Scientific classification
- Kingdom: Animalia
- Phylum: Chordata
- Class: Aves
- Order: Psittaciformes
- Family: Strigopidae
- Genus: †Nelepsittacus Worthy, Tennyson, Scoffeld 2011
- Species: N. daphneleeae N. donmertoni N. minimus N. sp.

= Nelepsittacus =

Extinct genus of birds

Nelepsittacus is a genus of extinct New Zealand parrots that is closely related to the genus Nestor (the living kākā and kea). It consists of four species, of which three have been named so far. The species are all known from the early Miocene Saint Bathans Fauna from the Lower Bannockburn Formation in Otago in New Zealand.

Features in their skeletons, namely the coracoid, humerus, tibiotarsus, and tarsometatarsus, that they share only with the Nestor parrots link them to that genus.

Flora from the Saint Bathans fauna fossil beds indicate these parrots were found in a subtropical rainforest habitat. Following the early to mid Miocene, there was a drop in temperature, which led to a loss of local flora and fauna. This loss of native Nelepsittacus parrots likely spurred the proliferation of Cyanoramphus parrots, a more recent migrant from the southwest Pacific.

The largest known fossil species of parrot, Heracles inexpectatus, was described in 2019 from bones also identified as early Miocene St Bathans fauna.
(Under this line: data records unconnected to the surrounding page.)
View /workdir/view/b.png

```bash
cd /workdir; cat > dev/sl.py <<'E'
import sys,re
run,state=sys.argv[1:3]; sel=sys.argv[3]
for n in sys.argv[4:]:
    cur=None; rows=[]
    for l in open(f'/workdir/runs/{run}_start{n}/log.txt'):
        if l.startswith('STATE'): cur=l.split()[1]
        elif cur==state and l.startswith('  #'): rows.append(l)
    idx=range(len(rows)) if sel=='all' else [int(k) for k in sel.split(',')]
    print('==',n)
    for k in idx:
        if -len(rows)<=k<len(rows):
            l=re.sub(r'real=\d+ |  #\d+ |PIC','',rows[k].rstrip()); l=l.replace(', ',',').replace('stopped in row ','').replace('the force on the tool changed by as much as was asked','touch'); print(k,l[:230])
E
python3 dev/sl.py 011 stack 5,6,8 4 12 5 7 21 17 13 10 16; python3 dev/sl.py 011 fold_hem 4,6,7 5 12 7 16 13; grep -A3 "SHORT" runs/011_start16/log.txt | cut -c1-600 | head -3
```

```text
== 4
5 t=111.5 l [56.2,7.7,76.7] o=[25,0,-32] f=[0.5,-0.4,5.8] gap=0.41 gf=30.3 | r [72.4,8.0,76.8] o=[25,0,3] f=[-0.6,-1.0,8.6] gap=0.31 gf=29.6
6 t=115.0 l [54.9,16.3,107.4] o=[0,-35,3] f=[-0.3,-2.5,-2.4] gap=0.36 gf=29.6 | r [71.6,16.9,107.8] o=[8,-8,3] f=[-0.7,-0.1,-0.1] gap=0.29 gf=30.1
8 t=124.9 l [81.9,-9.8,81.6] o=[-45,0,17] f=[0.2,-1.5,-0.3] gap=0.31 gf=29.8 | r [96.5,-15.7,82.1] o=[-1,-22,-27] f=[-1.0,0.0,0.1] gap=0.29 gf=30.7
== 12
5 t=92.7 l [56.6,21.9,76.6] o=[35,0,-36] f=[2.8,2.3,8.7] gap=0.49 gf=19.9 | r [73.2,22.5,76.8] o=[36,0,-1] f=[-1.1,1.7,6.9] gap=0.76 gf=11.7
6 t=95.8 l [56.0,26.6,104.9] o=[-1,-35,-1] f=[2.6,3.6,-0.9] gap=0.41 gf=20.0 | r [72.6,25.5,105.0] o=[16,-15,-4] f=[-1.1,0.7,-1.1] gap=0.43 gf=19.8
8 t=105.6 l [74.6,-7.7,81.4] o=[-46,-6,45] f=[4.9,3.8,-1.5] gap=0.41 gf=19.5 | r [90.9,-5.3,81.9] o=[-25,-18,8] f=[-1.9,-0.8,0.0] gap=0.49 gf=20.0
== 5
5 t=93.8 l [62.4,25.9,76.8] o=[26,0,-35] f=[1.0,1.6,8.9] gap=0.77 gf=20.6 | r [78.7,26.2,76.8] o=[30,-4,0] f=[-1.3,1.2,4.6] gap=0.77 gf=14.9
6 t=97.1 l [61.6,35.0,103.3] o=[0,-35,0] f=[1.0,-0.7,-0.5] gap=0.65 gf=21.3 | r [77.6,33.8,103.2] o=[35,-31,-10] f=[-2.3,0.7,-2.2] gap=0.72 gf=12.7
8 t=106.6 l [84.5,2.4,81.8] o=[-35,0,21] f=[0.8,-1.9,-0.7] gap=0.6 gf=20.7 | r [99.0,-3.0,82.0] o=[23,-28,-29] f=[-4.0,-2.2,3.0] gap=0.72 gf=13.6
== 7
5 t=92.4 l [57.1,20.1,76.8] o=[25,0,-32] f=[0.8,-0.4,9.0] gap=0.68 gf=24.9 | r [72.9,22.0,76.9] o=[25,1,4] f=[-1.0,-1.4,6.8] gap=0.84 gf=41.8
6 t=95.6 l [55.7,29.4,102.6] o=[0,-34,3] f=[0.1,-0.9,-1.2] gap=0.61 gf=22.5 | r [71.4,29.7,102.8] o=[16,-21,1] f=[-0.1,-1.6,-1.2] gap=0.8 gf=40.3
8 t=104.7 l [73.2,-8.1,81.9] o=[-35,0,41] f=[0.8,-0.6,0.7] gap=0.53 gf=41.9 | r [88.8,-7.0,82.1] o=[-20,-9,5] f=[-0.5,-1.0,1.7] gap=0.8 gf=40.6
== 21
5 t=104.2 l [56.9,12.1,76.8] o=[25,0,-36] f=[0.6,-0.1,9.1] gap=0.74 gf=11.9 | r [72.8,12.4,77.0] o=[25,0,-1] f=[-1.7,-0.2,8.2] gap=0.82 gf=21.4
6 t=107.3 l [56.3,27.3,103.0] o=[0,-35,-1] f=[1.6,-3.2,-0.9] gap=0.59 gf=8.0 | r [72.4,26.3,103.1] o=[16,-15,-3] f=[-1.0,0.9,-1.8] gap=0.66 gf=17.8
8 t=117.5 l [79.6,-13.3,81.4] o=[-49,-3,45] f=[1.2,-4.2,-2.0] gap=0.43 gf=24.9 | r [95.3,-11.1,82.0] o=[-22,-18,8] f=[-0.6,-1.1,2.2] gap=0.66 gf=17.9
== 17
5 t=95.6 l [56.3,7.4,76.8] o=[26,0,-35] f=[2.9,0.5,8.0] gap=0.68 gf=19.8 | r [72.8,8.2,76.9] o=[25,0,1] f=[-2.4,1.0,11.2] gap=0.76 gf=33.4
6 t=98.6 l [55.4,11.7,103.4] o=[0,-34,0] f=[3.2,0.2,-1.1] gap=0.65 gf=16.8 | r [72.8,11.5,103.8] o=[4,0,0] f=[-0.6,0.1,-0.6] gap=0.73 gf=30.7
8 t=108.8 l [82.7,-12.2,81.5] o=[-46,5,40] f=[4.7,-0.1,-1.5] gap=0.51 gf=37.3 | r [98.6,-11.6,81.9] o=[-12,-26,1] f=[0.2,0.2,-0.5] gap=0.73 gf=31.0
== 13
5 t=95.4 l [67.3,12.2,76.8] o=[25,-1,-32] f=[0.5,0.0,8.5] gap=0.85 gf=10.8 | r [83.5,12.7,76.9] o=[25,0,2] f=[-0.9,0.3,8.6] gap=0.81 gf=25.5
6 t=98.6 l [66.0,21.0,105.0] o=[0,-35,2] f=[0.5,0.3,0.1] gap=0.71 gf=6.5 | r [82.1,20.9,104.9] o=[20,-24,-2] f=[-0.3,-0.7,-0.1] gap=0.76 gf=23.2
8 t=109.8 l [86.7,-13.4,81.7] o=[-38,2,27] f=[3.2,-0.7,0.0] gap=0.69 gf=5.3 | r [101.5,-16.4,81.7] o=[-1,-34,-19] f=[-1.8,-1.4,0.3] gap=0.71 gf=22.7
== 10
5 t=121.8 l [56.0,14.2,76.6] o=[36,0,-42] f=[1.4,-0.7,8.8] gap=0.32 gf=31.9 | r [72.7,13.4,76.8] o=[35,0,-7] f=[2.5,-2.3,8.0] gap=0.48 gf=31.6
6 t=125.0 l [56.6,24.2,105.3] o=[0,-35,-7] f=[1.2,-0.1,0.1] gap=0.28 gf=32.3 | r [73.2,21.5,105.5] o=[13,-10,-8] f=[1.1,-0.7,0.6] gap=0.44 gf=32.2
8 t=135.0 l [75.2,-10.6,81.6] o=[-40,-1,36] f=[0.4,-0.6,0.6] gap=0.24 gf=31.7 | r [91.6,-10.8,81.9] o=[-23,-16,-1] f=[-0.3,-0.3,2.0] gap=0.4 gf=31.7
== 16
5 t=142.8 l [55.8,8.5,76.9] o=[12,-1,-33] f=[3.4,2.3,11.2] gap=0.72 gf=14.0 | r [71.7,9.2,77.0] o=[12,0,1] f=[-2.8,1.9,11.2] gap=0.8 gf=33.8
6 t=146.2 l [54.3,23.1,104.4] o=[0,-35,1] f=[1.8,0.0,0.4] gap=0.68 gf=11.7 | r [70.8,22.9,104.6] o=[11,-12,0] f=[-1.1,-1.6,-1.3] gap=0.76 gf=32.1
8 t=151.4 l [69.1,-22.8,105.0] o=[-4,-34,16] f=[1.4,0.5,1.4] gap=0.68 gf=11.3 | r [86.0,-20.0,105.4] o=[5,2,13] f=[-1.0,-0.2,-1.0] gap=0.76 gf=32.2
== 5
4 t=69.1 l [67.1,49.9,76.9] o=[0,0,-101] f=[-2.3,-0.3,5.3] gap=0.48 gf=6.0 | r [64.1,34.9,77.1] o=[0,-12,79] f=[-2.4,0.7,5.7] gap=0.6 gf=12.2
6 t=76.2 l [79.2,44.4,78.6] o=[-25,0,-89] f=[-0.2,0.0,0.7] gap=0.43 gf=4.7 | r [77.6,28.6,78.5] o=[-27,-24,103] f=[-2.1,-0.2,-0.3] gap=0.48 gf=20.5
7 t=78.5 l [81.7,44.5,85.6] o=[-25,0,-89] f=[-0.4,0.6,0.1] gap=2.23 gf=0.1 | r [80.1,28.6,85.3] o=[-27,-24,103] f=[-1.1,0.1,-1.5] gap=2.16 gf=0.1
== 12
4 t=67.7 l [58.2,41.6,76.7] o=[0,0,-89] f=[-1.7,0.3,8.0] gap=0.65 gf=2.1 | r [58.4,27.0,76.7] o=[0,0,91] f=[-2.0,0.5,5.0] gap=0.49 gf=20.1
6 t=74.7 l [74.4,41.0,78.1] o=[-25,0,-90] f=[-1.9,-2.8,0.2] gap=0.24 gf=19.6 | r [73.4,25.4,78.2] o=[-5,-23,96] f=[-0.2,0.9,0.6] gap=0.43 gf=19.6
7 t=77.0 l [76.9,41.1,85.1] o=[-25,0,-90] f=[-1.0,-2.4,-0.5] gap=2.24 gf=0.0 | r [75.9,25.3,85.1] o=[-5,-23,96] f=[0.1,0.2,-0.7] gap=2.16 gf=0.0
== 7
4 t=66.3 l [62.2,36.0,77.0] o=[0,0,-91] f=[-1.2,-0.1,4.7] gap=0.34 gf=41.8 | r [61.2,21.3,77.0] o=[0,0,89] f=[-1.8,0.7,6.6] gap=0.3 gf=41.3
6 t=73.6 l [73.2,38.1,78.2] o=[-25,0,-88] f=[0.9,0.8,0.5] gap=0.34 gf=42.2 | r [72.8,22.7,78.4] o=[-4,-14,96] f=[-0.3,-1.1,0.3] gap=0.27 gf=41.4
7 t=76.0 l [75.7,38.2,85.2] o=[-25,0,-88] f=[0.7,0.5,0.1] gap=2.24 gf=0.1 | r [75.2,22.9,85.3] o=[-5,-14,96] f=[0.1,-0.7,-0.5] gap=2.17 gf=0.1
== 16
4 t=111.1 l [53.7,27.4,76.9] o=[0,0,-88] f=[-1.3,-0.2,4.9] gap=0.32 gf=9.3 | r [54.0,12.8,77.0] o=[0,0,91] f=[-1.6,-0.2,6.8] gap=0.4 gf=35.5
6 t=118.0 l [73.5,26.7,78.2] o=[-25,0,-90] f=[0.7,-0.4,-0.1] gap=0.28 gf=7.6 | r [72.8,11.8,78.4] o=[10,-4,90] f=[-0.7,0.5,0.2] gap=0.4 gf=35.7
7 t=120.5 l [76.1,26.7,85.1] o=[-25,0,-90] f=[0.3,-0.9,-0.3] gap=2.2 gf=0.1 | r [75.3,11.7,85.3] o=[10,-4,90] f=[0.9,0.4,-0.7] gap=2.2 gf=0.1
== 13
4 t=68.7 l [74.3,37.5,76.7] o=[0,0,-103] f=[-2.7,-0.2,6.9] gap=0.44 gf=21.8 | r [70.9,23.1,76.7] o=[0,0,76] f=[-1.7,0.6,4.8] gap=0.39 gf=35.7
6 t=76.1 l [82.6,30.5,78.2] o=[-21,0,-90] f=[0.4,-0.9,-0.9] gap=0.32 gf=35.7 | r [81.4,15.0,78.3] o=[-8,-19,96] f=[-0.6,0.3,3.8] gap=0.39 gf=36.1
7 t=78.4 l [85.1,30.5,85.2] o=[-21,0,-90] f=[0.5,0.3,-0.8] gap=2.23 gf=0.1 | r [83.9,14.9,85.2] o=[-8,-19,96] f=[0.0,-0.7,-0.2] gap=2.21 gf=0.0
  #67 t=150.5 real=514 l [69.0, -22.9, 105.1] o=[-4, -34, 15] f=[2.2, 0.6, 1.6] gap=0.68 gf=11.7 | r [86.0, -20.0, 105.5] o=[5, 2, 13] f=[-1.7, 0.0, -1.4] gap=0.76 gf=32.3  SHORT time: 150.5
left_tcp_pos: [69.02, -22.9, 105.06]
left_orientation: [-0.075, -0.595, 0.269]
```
The generic epithet Heracles was named as an allusion to this genus, in one mythic tradition the Greek hero Herakles slew the king Neleus.

==Discovery and naming==
The parrots of the Nelepsittacus genus were first described by Trevor H. Worthy, Alan Tennyson and Paul Scofield in 2011. Most of the fossils of these parrots were found on the banks of the Manuherikia River in Otago, New Zealand.

The genus is named for the Greek mythological figure Neleus who was the father of Nestor, reflecting the relationship between the genus and the extant Nestor.

==Species==
(Listed in order of description)

===Nelepsittacus minimus===
The type species, N. minimus is the smallest of the three (possibly four) species

===Nelepsittacus donmertoni===
Nelepsittacus donmertoni is the next-smallest species, and its bones indicate it was about the same size as the crimson rosella (Platycercus elegans) of eastern Australia. Their mandibles are noted to bear more similarities to that of Strigops (the kākāpō) than Nestor.

N. donmertoni was named in honor of the late Don Merton, who was instrumental in saving the kākāpō.

===Nelepsittacus daphneleeae===
N. daphneleeae is about a quarter larger than the previously mentioned N. donmertoni. The humerus and ulna of this parrot suggest it was a little bigger than the Australian king parrot (Alisterus scapularis), but a little smaller than a galah (Eolophus roseicapillus). While it shares many skeletal similarities with the two previously mentioned species, N. daphneleeae is only tentatively classified as Nelepsittacus because of an inadequate representation of the tarsometatarsus.

N. daphneleeae was named in honor of geologist Daphne Lee for her contribution to the knowledge of Miocene terrestrial ecosystems in New Zealand.

===Nelepsittacus sp.===
The last species, so far undescribed and known only from a left scapula and humerus, is around the same size as a kea (Nestor notabilis).